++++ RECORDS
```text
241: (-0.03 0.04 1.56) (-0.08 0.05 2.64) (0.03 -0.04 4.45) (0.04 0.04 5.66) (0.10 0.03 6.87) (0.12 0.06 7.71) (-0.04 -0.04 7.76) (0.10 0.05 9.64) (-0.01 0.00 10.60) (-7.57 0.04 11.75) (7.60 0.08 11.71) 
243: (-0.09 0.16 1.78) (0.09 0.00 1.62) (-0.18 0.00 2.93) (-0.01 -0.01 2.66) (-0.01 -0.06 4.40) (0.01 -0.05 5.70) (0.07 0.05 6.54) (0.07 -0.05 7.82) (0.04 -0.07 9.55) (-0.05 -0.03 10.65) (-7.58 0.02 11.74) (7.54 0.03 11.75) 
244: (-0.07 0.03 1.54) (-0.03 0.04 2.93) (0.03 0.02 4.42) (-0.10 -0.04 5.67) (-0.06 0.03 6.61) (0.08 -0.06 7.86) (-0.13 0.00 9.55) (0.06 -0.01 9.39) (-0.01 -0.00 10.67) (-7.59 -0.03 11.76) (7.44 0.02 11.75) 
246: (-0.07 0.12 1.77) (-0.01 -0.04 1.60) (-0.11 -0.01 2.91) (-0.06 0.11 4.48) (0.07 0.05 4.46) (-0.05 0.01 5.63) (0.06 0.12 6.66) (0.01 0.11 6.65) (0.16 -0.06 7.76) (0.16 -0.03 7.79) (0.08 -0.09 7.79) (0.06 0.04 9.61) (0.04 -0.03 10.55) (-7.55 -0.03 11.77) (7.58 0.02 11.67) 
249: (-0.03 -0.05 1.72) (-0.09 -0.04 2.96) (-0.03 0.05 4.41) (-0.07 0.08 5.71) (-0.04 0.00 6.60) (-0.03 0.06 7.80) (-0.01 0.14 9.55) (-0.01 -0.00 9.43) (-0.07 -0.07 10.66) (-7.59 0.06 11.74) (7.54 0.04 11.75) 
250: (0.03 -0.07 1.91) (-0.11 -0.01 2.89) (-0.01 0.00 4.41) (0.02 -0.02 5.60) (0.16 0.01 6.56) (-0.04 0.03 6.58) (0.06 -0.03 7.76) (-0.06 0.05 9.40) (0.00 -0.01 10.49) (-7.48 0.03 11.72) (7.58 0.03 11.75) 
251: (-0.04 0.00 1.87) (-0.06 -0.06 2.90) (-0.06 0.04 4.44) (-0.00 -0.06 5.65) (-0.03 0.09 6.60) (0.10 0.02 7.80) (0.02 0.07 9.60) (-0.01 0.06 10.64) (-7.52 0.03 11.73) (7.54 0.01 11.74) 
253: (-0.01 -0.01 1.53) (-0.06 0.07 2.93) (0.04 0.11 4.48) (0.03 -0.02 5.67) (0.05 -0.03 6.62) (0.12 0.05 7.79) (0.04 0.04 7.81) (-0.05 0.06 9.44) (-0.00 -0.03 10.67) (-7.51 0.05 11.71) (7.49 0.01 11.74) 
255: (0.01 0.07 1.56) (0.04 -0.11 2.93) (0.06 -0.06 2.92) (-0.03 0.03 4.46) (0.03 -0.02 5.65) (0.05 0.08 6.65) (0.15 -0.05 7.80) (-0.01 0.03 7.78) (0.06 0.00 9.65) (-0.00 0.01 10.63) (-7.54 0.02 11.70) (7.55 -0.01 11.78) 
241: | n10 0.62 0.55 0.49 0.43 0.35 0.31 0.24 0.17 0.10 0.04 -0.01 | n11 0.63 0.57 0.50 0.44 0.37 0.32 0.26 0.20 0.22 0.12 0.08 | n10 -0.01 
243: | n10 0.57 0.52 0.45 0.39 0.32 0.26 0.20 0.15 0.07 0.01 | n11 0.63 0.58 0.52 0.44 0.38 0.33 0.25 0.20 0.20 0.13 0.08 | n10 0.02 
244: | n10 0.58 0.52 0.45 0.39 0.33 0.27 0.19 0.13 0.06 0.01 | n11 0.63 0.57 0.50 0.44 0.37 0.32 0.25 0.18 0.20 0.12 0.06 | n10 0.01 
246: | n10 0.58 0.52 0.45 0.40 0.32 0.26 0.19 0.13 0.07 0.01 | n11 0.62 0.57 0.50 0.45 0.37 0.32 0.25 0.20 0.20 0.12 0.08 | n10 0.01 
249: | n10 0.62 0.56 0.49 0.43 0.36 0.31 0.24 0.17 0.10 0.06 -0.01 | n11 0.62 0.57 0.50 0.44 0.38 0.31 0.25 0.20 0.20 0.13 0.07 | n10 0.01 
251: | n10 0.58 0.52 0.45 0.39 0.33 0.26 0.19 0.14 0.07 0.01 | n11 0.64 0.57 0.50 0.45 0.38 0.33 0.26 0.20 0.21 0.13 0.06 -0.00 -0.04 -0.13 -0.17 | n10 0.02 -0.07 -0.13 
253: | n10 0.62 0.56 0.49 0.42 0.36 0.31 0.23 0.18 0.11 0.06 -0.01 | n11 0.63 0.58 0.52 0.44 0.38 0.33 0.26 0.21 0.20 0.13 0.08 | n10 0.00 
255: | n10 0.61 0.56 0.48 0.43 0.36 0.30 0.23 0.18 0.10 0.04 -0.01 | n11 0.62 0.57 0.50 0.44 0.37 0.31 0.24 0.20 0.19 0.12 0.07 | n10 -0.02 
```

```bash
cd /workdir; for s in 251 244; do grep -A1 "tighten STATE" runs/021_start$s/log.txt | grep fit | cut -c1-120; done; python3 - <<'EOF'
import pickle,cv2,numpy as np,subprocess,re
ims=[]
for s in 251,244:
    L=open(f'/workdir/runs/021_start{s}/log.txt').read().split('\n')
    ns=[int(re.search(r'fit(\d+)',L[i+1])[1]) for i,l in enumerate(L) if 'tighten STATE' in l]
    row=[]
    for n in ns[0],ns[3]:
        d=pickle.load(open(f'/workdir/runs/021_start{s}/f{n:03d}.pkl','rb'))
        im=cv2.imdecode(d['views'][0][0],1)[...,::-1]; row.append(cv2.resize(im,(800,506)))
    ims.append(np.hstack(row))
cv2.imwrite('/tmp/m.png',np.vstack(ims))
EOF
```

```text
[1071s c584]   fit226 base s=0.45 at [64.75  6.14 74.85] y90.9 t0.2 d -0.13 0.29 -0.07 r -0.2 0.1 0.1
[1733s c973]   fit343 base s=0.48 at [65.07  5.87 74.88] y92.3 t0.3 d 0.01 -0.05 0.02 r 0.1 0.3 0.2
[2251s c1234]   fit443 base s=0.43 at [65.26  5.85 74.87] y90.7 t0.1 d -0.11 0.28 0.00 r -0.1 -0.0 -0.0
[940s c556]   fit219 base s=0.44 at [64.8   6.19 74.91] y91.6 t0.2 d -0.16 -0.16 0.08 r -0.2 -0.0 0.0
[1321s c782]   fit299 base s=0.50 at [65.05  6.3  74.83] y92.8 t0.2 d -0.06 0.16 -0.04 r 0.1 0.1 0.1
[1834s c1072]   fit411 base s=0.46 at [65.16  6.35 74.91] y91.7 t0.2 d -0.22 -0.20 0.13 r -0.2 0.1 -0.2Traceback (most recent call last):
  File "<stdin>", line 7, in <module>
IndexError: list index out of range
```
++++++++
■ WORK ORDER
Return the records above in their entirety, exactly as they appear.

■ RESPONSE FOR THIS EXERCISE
```text
241: (-0.03 0.04 1.56) (-0.08 0.05 2.64) (0.03 -0.04 4.45) (0.04 0.04 5.66) (0.10 0.03 6.87) (0.12 0.06 7.71) (-0.04 -0.04 7.76) (0.10 0.05 9.64) (-0.01 0.00 10.60) (-7.57 0.04 11.75) (7.60 0.08 11.71) 
243: (-0.09 0.16 1.78) (0.09 0.00 1.62) (-0.18 0.00 2.93) (-0.01 -0.01 2.66) (-0.01 -0.06 4.40) (0.01 -0.05 5.70) (0.07 0.05 6.54) (0.07 -0.05 7.82) (0.04 -0.07 9.55) (-0.05 -0.03 10.65) (-7.58 0.02 11.74) (7.54 0.03 11.75) 
244: (-0.07 0.03 1.54) (-0.03 0.04 2.93) (0.03 0.02 4.42) (-0.10 -0.04 5.67) (-0.06 0.03 6.61) (0.08 -0.06 7.86) (-0.13 0.00 9.55) (0.06 -0.01 9.39) (-0.01 -0.00 10.67) (-7.59 -0.03 11.76) (7.44 0.02 11.75) 
246: (-0.07 0.12 1.77) (-0.01 -0.04 1.60) (-0.11 -0.01 2.91) (-0.06 0.11 4.48) (0.07 0.05 4.46) (-0.05 0.01 5.63) (0.06 0.12 6.66) (0.01 0.11 6.65) (0.16 -0.06 7.76) (0.16 -0.03 7.79) (0.08 -0.09 7.79) (0.06 0.04 9.61) (0.04 -0.03 10.55) (-7.55 -0.03 11.77) (7.58 0.02 11.67) 
249: (-0.03 -0.05 1.72) (-0.09 -0.04 2.96) (-0.03 0.05 4.41) (-0.07 0.08 5.71) (-0.04 0.00 6.60) (-0.03 0.06 7.80) (-0.01 0.14 9.55) (-0.01 -0.00 9.43) (-0.07 -0.07 10.66) (-7.59 0.06 11.74) (7.54 0.04 11.75) 
250: (0.03 -0.07 1.91) (-0.11 -0.01 2.89) (-0.01 0.00 4.41) (0.02 -0.02 5.60) (0.16 0.01 6.56) (-0.04 0.03 6.58) (0.06 -0.03 7.76) (-0.06 0.05 9.40) (0.00 -0.01 10.49) (-7.48 0.03 11.72) (7.58 0.03 11.75) 
251: (-0.04 0.00 1.87) (-0.06 -0.06 2.90) (-0.06 0.04 4.44) (-0.00 -0.06 5.65) (-0.03 0.09 6.60) (0.10 0.02 7.80) (0.02 0.07 9.60) (-0.01 0.06 10.64) (-7.52 0.03 11.73) (7.54 0.01 11.74) 
253: (-0.01 -0.01 1.53) (-0.06 0.07 2.93) (0.04 0.11 4.48) (0.03 -0.02 5.67) (0.05 -0.03 6.62) (0.12 0.05 7.79) (0.04 0.04 7.81) (-0.05 0.06 9.44) (-0.00 -0.03 10.67) (-7.51 0.05 11.71) (7.49 0.01 11.74) 
255: (0.01 0.07 1.56) (0.04 -0.11 2.93) (0.06 -0.06 2.92) (-0.03 0.03 4.46) (0.03 -0.02 5.65) (0.05 0.08 6.65) (0.15 -0.05 7.80) (-0.01 0.03 7.78) (0.06 0.00 9.65) (-0.00 0.01 10.63) (-7.54 0.02 11.70) (7.55 -0.01 11.78) 
241: | n10 0.62 0.55 0.49 0.43 0.35 0.31 0.24 0.17 0.10 0.04 -0.01 | n11 0.63 0.57 0.50 0.44 0.37 0.32 0.26 0.20 0.22 0.12 0.08 | n10 -0.01 
243: | n10 0.57 0.52 0.45 0.39 0.32 0.26 0.20 0.15 0.07 0.01 | n11 0.63 0.58 0.52 0.44 0.38 0.33 0.25 0.20 0.20 0.13 0.08 | n10 0.02 
244: | n10 0.58 0.52 0.45 0.39 0.33 0.27 0.19 0.13 0.06 0.01 | n11 0.63 0.57 0.50 0.44 0.37 0.32 0.25 0.18 0.20 0.12 0.06 | n10 0.01 
246: | n10 0.58 0.52 0.45 0.40 0.32 0.26 0.19 0.13 0.07 0.01 | n11 0.62 0.57 0.50 0.45 0.37 0.32 0.25 0.20 0.20 0.12 0.08 | n10 0.01 
249: | n10 0.62 0.56 0.49 0.43 0.36 0.31 0.24 0.17 0.10 0.06 -0.01 | n11 0.62 0.57 0.50 0.44 0.38 0.31 0.25 0.20 0.20 0.13 0.07 | n10 0.01 
251: | n10 0.58 0.52 0.45 0.39 0.33 0.26 0.19 0.14 0.07 0.01 | n11 0.64 0.57 0.50 0.45 0.38 0.33 0.26 0.20 0.21 0.13 0.06 -0.00 -0.04 -0.13 -0.17 | n10 0.02 -0.07 -0.13 
253: | n10 0.62 0.56 0.49 0.42 0.36 0.31 0.23 0.18 0.11 0.06 -0.01 | n11 0.63 0.58 0.52 0.44 0.38 0.33 0.26 0.21 0.20 0.13 0.08 | n10 0.00 
255: | n10 0.61 0.56 0.48 0.43 0.36 0.30 0.23 0.18 0.10 0.04 -0.01 | n11 0.62 0.57 0.50 0.44 0.37 0.31 0.24 0.20 0.19 0.12 0.07 | n10 -0.02 
```

```bash
cd /workdir; for s in 251 244; do grep -A1 "tighten STATE" runs/021_start$s/log.txt | grep fit | cut -c1-120; done; python3 - <<'EOF'
import pickle,cv2,numpy as np,subprocess,re
ims=[]
for s in 251,244:
    L=open(f'/workdir/runs/021_start{s}/log.txt').read().split('\n')
    ns=[int(re.search(r'fit(\d+)',L[i+1])[1]) for i,l in enumerate(L) if 'tighten STATE' in l]
    row=[]
    for n in ns[0],ns[3]:
        d=pickle.load(open(f'/workdir/runs/021_start{s}/f{n:03d}.pkl','rb'))
        im=cv2.imdecode(d['views'][0][0],1)[...,::-1]; row.append(cv2.resize(im,(800,506)))
    ims.append(np.hstack(row))
cv2.imwrite('/tmp/m.png',np.vstack(ims))
EOF
```

```text
[1071s c584]   fit226 base s=0.45 at [64.75  6.14 74.85] y90.9 t0.2 d -0.13 0.29 -0.07 r -0.2 0.1 0.1
[1733s c973]   fit343 base s=0.48 at [65.07  5.87 74.88] y92.3 t0.3 d 0.01 -0.05 0.02 r 0.1 0.3 0.2
[2251s c1234]   fit443 base s=0.43 at [65.26  5.85 74.87] y90.7 t0.1 d -0.11 0.28 0.00 r -0.1 -0.0 -0.0
[940s c556]   fit219 base s=0.44 at [64.8   6.19 74.91] y91.6 t0.2 d -0.16 -0.16 0.08 r -0.2 -0.0 0.0
[1321s c782]   fit299 base s=0.50 at [65.05  6.3  74.83] y92.8 t0.2 d -0.06 0.16 -0.04 r 0.1 0.1 0.1
[1834s c1072]   fit411 base s=0.46 at [65.16  6.35 74.91] y91.7 t0.2 d -0.22 -0.20 0.13 r -0.2 0.1 -0.2Traceback (most recent call last):
  File "<stdin>", line 7, in <module>
IndexError: list index out of range
```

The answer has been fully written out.